Получилось. Деймон вспыхнул как спичка. Его злоба, как казалось Гилберт, достигла своего апогея. И теперь он хочет высказать все, что думает, сделать все, что поклялся не делать.
Его руки вновь на ее плечах. Ощутилась тупая, но такая уже родная боль, которую ей доставлял ее враг. Девушка к его хватке привыкла. К такой требовательной и бескомпромиссной. Потом — под спиной очутилась постель. Мягкая и холодная. В сознании промелькнула мысль, что давно Елена не засыпала с насаждением, со спокойствием на душе. Потом молнией появилось другая — больше такого не будет. А в следующую минуту все мысли оборвались, словно отключили блок питания. Деймон прижал девушку к постели, навис сверху. Слезы брызнули из глаз. Слезы не сопротивления и отчаяния. Слезы мольбы и просьбы. Руки Сальваторе оказались на ее коленях, а потом девушка ощутила резкий рывок — и Доберман оказался промеж ее ног. Ужас оцепенением охватил и тело и душу — что сейчас будет? Затем — едкое равнодушие: все равно что, лишь бы отвлечься. Руки оказались прижаты к постели, и вес чужого тела тут же вновь вырвал из потока Вселенной и мыслей.
Он склонился над ее ухом, полностью подчинив себе. Он помедлил всего секунду, а потом процедил:
— Не провоцируй — повторяю последний раз. Некоторые мои методы тебе вряд ли понравятся.

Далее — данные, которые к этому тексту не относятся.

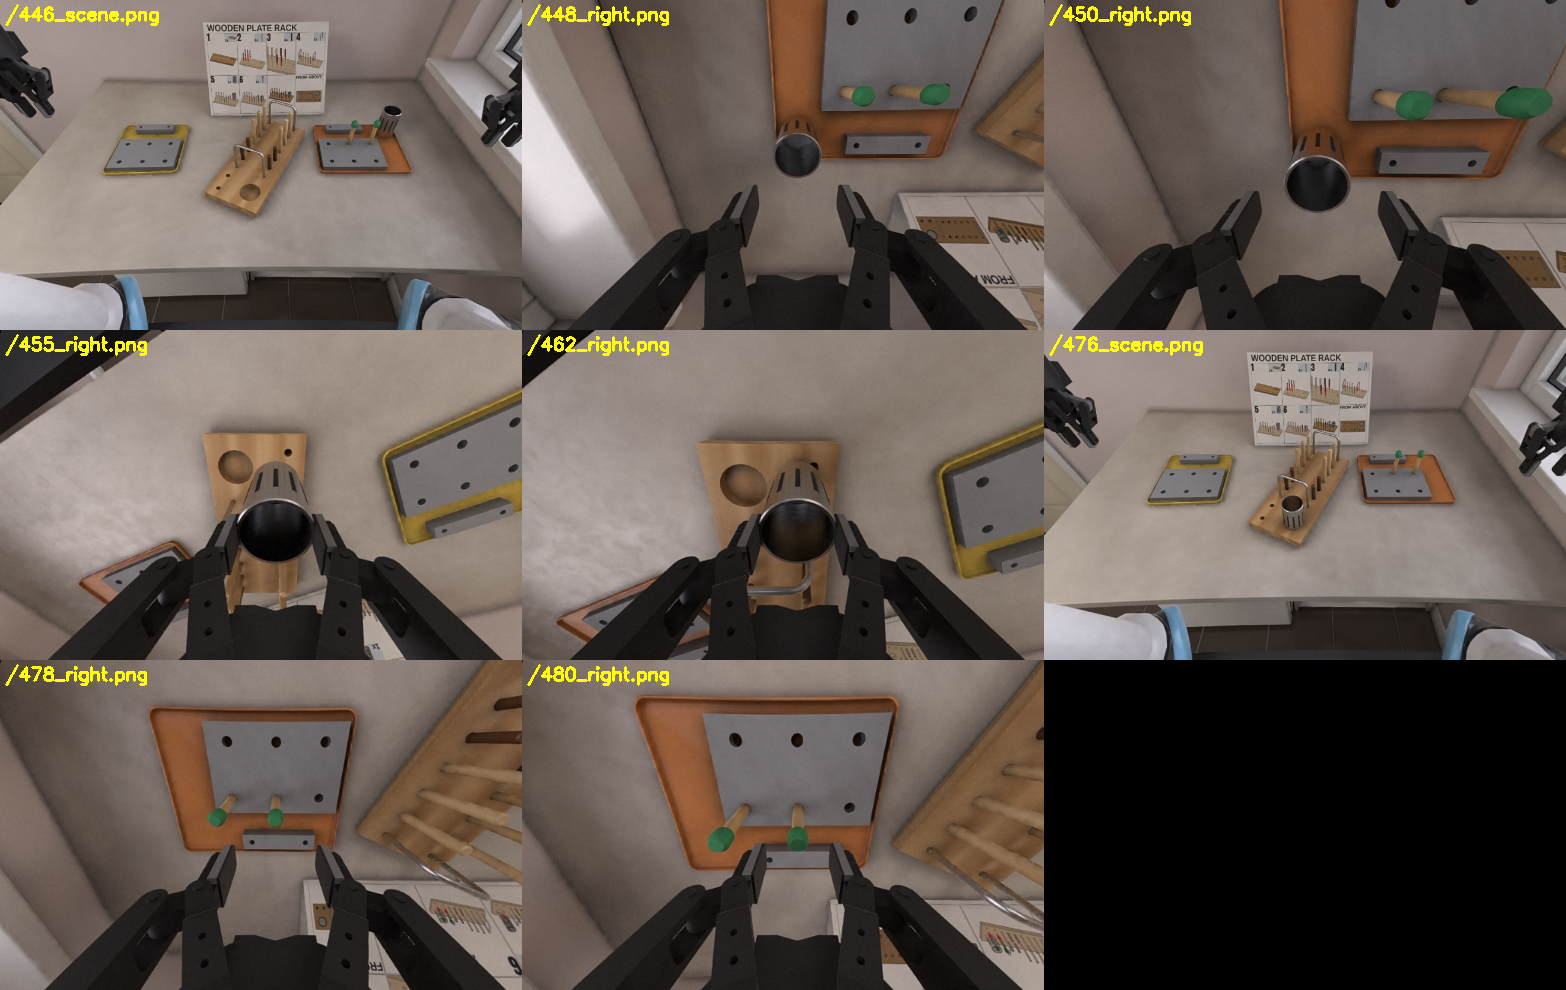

Она не могла пошевелиться, не могла дернуться. Все ее тело контролировалось и нещадно болело от жестких объятий Добермана, который все еще нависал над ней, как бы говоря, что его слова — не блеф.
Грудная клетка девушки стала высоко подниматься. Елена попробовала пошевелиться, но из ее уст издался только стон беспомощности и беззащитности. Она была в руках хищника, и дальнейшая ее судьба зависела только от его настроения.
Мужчина отстранился. Елена смотрела на него… без отвращения, какого следовало бы ожидать. Они оба понимали друг друга: он — в ее попытке забыться, она — в его попытке сказать, что боль — не выход, что иногда она может быть настолько ужасной, что становится новым камнем, а не спасительным кругом.
Сальваторе медленно отстранился, потом отпустил девушку и сел на край постели. Елена все еще лежала, придавленная пустотой и холодом.
Она хотела тепла. Поэтому ее сердце так отчаянно рвалось к Тайлеру, который был занят чем-то другим. Елена нуждалась уже не в ненависти и боли — эти стадии пройдены. Теперь она нуждалась в тепле, нежности и любви, но не той, что могла бы ей предоставить мать или Дженна.
А в той, что ей мог бы предоставить Тайлер, будь он рядом.
— Я завтра рано утром попытаюсь найти Локвуда, — промолвил он устало, поднимаясь и подходя к окну. — Только пообещай мне не вскрываться, хорошо? Просто дай мне хотя бы часа два или два с половиной.
Свежий поток воздуха стал наполнять пространство душной комнаты, как только Сальваторе открыл окно. Свежий и холодный воздух. Отрезвляюще.
Елена медленно поднялась, садясь на край кровати и вытирая слезы.
— Прости, — прошептала она, вместо ответа. — Я сделаю все, о чем попросишь.
Она поднялась и поплелась на кухню. Сальваторе не оборачивался. Он молча смотрел на темный город за окном. Кажется, где-то на улицах затерялась свобода. Та самая, которую им обоим так трудно найти.
Девушка вошла в темную кухню секундой позже, подошла к крану и включила воду. Холодная, практически ледяная, вода остужала руки и пыл. Гилберт равнодушно смотрела на это, вновь погружаясь в кататонию и увлекаясь чем-нибудь, чтобы отвлечься. Тарелка за тарелкой, чашка за чашкой, ложка за ложкой — все тщательно и аккуратно вымывалось. В голове появлялись какие-то смутные мысли, путались вереницей и исчезали. Гилберт и не пыталась к ним вернуться. Она была иссушена и обезвожена. Она устала. Ей хотелось одного: покончить с посудой, с сегодняшним днем и лечь спать. Сон пока что лучший врач.
Когда все было окончено, Гилберт направилась к выходу, на ходу захватив и пачку сигарет. Внимательно ее рассматривая, девушка вышла в коридор. Мысль о том, чтобы закурить, появилась впервые за девятнадцать лет существования. Раньше не хотелось, раньше не было желания попробовать, а теперь оно неприятно кольнуло в самое сердце, в очередной раз доказывая, что все прежние приоритеты рухнули.
Из спальни веяло вечерней прохладой. В квартире царила мертвая тишина.